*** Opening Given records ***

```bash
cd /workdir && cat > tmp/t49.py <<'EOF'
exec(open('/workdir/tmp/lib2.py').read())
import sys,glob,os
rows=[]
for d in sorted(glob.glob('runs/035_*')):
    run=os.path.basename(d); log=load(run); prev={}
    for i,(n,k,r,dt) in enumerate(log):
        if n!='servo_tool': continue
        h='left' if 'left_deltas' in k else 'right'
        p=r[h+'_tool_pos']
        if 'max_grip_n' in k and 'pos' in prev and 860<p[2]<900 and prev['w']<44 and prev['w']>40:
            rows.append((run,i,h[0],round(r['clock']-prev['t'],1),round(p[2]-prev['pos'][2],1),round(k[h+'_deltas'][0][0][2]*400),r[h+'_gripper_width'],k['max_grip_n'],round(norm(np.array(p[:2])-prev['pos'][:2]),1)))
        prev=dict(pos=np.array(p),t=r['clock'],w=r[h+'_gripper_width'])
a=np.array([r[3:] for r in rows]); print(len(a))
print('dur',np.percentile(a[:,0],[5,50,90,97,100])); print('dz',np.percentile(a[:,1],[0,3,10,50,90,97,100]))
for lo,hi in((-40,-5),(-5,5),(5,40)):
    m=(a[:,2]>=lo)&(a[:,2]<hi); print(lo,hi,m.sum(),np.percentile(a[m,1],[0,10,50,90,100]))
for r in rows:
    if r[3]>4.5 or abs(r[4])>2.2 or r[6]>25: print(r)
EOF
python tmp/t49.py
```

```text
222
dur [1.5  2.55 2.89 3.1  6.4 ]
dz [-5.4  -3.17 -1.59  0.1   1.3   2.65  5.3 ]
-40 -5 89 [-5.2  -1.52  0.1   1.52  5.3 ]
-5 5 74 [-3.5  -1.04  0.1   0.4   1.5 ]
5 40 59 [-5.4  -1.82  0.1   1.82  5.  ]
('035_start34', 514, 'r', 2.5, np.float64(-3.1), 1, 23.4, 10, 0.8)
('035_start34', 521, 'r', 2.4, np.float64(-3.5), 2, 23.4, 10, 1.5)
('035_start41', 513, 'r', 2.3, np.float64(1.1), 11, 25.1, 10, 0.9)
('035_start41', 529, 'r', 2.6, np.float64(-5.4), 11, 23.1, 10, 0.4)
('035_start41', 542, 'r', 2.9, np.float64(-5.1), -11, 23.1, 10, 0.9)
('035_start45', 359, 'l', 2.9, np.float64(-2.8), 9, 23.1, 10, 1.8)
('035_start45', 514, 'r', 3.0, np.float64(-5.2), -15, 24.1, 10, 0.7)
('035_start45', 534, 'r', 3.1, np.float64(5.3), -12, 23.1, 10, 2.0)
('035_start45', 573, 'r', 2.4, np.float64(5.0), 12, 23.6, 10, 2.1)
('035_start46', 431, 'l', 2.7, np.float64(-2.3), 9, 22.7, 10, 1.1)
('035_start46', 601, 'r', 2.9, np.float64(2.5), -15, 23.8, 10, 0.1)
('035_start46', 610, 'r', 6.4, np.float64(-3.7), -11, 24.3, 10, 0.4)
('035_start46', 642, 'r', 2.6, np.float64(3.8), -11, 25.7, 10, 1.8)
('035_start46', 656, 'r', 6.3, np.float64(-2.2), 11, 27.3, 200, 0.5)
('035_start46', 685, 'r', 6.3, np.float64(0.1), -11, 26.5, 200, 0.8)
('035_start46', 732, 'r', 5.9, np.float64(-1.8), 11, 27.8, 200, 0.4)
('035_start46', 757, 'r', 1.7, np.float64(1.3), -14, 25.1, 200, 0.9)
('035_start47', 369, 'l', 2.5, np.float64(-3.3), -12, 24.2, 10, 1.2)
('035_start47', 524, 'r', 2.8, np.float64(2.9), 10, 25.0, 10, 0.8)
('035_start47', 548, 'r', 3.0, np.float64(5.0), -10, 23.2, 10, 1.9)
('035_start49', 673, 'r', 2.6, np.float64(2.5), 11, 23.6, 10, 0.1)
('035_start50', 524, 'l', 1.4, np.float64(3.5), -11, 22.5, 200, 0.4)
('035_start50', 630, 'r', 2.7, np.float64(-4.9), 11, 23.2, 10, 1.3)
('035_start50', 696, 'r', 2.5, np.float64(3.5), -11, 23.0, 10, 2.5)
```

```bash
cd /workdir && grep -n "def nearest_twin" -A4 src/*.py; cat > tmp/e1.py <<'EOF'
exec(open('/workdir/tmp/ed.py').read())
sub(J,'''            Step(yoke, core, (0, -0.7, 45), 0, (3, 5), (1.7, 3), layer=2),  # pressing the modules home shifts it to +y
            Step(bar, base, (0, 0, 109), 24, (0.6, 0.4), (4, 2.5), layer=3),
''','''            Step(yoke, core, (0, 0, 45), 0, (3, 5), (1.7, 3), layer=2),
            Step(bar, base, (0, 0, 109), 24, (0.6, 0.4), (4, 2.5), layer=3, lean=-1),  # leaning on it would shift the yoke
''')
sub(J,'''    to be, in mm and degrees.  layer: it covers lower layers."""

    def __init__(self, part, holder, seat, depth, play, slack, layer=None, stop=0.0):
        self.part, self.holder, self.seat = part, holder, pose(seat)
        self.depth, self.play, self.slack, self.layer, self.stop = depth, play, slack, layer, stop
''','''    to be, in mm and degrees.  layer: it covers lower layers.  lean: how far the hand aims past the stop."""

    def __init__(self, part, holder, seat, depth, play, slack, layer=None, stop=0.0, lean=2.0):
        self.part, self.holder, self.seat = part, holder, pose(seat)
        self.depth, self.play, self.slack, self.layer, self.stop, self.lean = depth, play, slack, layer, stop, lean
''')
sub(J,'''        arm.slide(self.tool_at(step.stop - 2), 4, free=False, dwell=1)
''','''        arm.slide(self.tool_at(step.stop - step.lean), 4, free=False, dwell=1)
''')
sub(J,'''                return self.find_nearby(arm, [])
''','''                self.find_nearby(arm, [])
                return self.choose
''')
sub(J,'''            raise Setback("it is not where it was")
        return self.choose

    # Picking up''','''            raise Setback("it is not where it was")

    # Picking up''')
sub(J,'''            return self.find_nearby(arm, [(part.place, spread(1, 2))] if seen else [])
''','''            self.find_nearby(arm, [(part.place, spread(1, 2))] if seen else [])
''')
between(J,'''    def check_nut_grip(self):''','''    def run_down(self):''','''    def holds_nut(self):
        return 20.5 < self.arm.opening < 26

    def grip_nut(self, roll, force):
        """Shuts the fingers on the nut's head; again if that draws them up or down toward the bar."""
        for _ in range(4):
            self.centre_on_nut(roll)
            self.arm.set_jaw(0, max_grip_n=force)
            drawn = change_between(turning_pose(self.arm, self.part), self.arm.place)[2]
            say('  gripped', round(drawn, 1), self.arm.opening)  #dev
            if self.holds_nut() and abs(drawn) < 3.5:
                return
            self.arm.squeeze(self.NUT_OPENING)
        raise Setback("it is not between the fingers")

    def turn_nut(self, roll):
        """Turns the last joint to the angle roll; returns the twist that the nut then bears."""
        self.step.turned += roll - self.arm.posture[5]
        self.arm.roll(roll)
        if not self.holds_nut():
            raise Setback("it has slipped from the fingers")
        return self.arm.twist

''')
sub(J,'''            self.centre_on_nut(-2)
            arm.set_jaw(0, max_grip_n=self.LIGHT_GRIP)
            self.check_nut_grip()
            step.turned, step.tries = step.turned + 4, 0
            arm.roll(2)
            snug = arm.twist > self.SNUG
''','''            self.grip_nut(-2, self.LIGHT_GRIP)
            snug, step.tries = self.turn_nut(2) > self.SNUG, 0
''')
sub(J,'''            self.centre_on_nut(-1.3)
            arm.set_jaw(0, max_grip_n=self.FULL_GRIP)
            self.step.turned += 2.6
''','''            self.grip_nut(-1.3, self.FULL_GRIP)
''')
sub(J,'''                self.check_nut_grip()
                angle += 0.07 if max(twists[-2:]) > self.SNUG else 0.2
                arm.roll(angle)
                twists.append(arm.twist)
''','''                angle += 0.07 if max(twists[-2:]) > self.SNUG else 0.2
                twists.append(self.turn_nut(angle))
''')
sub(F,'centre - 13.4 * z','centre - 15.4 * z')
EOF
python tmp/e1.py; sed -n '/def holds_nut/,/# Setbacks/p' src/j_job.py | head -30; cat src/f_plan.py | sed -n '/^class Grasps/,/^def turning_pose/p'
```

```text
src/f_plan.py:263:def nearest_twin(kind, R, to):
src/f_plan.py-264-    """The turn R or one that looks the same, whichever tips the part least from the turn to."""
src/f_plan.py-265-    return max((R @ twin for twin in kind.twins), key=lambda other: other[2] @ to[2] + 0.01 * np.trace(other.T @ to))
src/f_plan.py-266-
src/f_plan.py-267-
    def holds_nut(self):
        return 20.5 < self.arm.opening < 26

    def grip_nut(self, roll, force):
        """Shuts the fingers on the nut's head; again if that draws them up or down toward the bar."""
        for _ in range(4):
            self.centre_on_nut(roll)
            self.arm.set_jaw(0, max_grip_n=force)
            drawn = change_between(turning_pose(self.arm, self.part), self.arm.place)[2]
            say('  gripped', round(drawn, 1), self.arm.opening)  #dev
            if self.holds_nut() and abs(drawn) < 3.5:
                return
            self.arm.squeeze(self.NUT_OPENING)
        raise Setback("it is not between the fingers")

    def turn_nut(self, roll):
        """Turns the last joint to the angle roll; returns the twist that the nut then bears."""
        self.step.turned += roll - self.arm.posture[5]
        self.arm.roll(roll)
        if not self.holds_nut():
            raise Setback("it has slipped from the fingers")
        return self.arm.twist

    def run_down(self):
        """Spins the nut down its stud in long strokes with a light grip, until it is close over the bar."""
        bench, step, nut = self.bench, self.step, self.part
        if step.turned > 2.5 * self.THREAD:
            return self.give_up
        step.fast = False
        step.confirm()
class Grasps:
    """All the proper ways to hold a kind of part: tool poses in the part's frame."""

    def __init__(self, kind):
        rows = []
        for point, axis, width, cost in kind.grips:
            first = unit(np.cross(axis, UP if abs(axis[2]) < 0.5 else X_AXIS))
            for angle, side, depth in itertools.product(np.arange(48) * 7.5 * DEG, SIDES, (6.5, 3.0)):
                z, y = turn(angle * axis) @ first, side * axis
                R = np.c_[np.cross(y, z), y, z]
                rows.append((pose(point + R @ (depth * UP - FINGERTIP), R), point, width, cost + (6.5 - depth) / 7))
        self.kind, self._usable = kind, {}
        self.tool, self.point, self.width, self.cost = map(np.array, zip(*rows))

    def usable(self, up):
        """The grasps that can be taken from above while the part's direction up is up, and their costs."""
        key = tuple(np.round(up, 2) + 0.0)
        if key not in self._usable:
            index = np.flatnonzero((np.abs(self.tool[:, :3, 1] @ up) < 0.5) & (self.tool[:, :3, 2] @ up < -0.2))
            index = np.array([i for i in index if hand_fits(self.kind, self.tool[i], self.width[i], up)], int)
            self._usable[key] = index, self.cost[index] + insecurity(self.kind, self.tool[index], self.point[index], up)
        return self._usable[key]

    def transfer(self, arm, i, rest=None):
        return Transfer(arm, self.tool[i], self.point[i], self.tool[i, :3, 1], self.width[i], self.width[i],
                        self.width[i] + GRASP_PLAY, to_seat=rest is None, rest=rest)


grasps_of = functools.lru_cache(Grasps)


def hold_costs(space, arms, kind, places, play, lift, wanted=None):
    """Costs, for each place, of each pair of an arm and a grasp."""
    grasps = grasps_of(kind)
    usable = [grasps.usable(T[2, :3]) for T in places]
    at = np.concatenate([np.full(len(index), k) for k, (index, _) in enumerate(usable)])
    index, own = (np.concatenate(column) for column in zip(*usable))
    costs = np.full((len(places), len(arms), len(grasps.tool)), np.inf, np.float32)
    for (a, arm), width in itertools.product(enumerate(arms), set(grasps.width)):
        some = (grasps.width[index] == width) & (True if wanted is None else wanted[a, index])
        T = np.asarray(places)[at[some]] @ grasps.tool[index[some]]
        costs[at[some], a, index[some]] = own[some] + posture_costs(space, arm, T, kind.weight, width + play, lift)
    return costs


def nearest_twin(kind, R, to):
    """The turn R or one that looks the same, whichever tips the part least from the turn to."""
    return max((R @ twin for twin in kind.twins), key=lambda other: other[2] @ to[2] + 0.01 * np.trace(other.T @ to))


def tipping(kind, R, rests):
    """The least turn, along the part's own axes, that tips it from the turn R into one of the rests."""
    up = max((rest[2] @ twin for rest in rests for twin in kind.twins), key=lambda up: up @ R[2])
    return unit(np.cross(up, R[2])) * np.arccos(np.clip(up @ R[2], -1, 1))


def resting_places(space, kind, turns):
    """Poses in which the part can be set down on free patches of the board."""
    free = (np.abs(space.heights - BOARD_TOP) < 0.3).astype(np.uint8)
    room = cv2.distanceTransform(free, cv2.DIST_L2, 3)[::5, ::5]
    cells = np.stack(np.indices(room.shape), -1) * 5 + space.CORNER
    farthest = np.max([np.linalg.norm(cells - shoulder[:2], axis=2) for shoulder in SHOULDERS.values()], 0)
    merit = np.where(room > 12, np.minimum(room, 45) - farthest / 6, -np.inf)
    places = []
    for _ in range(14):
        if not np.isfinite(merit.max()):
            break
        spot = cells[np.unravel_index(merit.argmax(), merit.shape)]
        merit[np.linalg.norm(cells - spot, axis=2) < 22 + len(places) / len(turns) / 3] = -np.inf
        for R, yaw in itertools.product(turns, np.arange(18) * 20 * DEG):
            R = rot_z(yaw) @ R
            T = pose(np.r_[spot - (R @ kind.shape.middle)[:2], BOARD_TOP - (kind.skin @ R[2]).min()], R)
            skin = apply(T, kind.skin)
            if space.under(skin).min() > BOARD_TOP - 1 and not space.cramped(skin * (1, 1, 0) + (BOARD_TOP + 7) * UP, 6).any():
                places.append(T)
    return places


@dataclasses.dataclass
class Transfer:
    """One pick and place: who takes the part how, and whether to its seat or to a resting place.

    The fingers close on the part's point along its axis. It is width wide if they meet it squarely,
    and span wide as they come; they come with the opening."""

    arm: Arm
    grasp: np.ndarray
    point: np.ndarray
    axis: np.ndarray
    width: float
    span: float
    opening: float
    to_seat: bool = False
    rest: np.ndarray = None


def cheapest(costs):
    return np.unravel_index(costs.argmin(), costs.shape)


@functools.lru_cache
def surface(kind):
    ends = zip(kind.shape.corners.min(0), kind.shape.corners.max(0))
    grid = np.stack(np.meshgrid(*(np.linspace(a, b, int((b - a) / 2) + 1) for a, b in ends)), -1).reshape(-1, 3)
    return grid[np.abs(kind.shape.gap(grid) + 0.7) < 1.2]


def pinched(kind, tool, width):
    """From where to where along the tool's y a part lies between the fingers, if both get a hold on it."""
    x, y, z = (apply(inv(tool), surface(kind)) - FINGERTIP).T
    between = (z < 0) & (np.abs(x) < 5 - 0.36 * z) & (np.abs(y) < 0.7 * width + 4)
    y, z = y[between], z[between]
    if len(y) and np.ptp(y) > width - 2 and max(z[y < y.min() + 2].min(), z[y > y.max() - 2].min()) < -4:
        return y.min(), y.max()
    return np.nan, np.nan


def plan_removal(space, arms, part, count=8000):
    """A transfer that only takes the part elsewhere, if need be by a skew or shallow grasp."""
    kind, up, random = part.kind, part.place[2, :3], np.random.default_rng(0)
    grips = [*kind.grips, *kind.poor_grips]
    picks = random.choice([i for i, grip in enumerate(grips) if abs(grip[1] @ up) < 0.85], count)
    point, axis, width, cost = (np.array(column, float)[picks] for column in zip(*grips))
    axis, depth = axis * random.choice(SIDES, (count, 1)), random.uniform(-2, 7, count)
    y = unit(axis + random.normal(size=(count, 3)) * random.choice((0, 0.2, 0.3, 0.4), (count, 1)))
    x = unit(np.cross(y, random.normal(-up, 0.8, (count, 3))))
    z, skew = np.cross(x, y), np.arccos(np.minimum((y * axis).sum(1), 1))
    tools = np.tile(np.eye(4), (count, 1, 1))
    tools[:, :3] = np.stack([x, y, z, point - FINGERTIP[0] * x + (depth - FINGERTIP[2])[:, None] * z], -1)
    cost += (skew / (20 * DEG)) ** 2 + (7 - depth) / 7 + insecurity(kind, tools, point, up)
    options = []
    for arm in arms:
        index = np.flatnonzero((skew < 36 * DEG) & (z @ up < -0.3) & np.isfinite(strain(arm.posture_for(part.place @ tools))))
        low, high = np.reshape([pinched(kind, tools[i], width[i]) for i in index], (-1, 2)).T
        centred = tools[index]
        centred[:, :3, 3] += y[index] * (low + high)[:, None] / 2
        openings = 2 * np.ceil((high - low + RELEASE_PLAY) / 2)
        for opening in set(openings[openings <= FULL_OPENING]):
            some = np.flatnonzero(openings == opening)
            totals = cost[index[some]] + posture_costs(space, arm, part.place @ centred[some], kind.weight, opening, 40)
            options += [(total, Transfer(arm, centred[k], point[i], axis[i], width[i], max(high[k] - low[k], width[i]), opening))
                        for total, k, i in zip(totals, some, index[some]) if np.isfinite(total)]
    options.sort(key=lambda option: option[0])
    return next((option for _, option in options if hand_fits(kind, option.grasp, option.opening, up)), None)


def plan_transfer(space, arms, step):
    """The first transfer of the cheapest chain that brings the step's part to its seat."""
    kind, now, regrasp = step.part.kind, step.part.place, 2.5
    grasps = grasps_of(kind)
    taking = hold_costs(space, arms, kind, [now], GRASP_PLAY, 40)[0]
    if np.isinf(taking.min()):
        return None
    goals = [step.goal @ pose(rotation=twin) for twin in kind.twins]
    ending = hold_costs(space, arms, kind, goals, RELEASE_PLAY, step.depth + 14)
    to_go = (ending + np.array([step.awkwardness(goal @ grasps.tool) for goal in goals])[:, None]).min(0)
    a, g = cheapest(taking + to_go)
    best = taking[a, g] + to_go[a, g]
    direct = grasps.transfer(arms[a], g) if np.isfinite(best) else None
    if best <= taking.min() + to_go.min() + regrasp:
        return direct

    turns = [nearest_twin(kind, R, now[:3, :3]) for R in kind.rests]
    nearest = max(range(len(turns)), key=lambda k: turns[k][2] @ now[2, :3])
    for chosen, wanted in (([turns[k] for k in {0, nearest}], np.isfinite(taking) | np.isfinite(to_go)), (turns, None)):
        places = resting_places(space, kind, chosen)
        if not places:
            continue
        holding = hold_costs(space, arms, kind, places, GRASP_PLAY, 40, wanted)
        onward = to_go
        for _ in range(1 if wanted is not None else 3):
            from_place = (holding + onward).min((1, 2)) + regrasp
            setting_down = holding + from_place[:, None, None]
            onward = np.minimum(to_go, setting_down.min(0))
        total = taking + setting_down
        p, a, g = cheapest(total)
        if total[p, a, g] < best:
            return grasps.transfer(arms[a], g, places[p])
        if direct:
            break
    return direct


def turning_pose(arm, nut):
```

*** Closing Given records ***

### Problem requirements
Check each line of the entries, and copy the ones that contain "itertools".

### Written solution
            for angle, side, depth in itertools.product(np.arange(48) * 7.5 * DEG, SIDES, (6.5, 3.0)):
    for (a, arm), width in itertools.product(enumerate(arms), set(grasps.width)):
        for R, yaw in itertools.product(turns, np.arange(18) * 20 * DEG):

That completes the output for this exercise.